It is even more rare than tales of environmental restoration, for Bialowieza has never had to undergo restoration. It is today what it has always been. It is the last truly primeval forest left in Europe--uncut, untended and perfectly natural. According to those who watch over its fortunes and those who come to study its characteristics, Bialowieza looks today the way it looked 2,000 years ago.

Which is, in a word, awesome. Here are oak trees, in their wild and natural settings, 500 years old, 140 feet tall, majestic and magnificent lords of the forest. There are pines and spruce trees, half that age, towering 160 feet; lindens to dwarf the coddled specimens lining the boulevards of Berlin and other European capitals; ash trees that would supply the Los Angeles Dodgers with bats into the next century; even a few towering elms, survivors, in their isolation, of the Dutch elm disease that has ravaged those trees across Europe and North America.

Once the private hunting grounds of Polish kings, Russian princes and Lithuanian dukes, Bialowieza has been protected against encroachment by farmers and woodcutters, ancient and modern, by virtue of royal writ and happy accident.

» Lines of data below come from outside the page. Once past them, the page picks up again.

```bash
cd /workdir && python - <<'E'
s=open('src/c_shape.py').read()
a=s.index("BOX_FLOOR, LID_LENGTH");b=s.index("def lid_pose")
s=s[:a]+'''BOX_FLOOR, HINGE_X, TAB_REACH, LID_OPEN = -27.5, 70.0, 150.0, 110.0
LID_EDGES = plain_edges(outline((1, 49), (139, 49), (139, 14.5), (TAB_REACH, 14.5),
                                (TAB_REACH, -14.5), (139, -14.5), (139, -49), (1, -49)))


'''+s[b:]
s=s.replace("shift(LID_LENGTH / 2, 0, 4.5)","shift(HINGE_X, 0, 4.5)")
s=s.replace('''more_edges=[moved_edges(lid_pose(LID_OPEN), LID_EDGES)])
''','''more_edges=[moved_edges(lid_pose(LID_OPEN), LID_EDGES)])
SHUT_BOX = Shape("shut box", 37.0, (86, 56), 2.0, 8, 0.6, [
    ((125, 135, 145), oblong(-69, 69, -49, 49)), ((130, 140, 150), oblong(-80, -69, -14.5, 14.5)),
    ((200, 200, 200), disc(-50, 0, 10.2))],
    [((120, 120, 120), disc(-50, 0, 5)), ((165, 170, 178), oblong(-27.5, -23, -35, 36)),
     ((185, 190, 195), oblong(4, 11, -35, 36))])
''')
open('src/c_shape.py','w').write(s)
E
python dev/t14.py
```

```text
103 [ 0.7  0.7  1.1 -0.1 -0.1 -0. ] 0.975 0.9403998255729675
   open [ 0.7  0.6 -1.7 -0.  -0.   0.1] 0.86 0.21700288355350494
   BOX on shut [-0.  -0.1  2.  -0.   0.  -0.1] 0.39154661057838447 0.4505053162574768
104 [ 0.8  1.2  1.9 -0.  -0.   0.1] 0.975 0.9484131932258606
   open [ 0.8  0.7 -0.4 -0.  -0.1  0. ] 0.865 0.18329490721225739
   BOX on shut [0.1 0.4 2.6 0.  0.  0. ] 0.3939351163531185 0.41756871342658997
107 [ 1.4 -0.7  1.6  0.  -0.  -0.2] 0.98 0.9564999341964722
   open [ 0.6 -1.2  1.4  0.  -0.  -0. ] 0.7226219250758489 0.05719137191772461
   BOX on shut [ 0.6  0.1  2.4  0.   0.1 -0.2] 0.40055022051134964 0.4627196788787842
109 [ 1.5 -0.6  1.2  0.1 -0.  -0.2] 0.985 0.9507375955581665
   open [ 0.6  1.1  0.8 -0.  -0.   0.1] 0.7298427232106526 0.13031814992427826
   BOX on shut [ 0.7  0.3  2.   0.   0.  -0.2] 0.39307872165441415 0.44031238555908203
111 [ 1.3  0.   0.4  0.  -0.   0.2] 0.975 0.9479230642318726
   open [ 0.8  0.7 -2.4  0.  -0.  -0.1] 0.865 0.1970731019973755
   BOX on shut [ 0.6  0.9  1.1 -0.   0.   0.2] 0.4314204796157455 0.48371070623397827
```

The Polish government, since 1921, has recognized the treasure the forest represents and has guarded it closely. In 1977, it was recognized by UNESCO as a “biosphere preserve” and in 1979 was included as the only natural site on the United Nations’ World Heritage list.

Bialowieza National Park is 11,867 acres, or 18 1/2 square miles. The park itself lies at the center of a larger forest, covering 482 square miles and straddling the border of Poland and the Soviet Republic of Belarus, formerly known as Byelorussia. (Before the end of World War II, it was all Polish; now the Soviets claim sightly more than half, or 259 square miles. During the 19th-Century partition of Poland, the Russians had it all.)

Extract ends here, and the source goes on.